To the editors:

We read with great interest the recent publication by Yan et al.1 highlighting the important prognostic differences between follicular thyroid cancer (FTC) and the far more commonly encountered papillary thyroid cancer (PTC). FTC recurs rarely, but patients who have recurrences may die of metastatic disease in spite of otherwise favorable risk profiles. The different biology between the categories of well-differentiated thyroid cancer (i.e., PTC and FTC) is evident both clinically and in the laboratory.

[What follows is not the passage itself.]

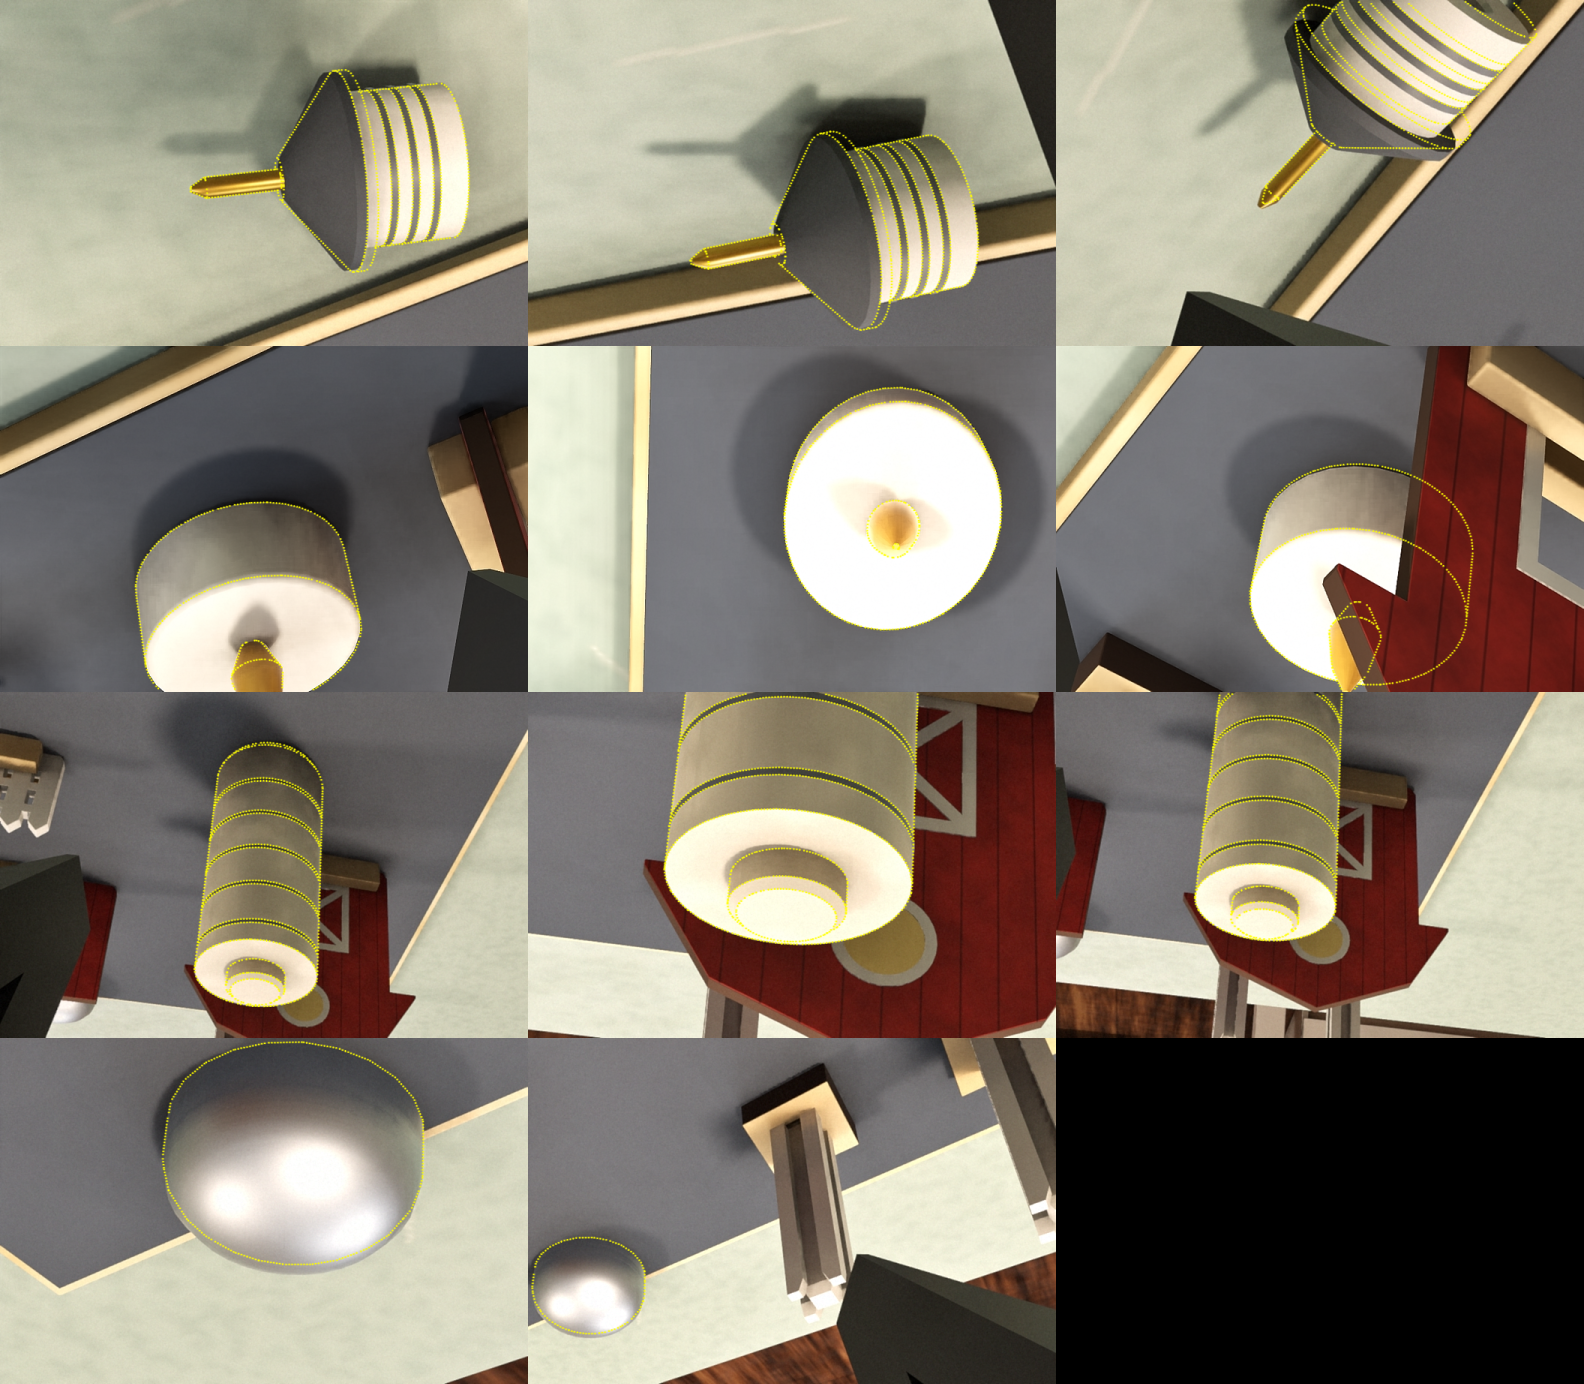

Furthermore, our group recently published a whole exome-sequencing analysis of FTC that mapped the genetic landscape of these tumors, with a particular emphasis on the infrequent widely invasive (WIFTC) subtype.2 Of 10 WIFTC patients studied, 5 experienced recurrence and died of FTC within 10 years. Of 6 thyroid cancer-specific deaths in our overall FTC cohort of 39 cases, half were classified as stage I or II by the American Joint Committee on Cancer (AJCC) eighth-edition staging system, mostly due to the increased age cutoff of 55 years.3 Interestingly, we found that both genomic markers and traditional clinical and histopathologic factors predicted poor survival.

Unfortunately, the degree of FTC invasion is not well-captured in the national cancer registries, so a large-scale analysis of these high-risk subgroups is not possible using these approaches. Prior studies have demonstrated the prognostic significance of the degree of invasion for FTC in smaller single-institution series.4 Although the AJCC eighth-edition staging system provides accurate prognostic information for the vast majority of patients with well-differentiated thyroid cancer, certain high-risk histologic or molecular features may outweigh traditional tumor-node-metastasis (TNM) staging and should be considered when the risk of recurrence and death is evaluated for thyroid cancer patients.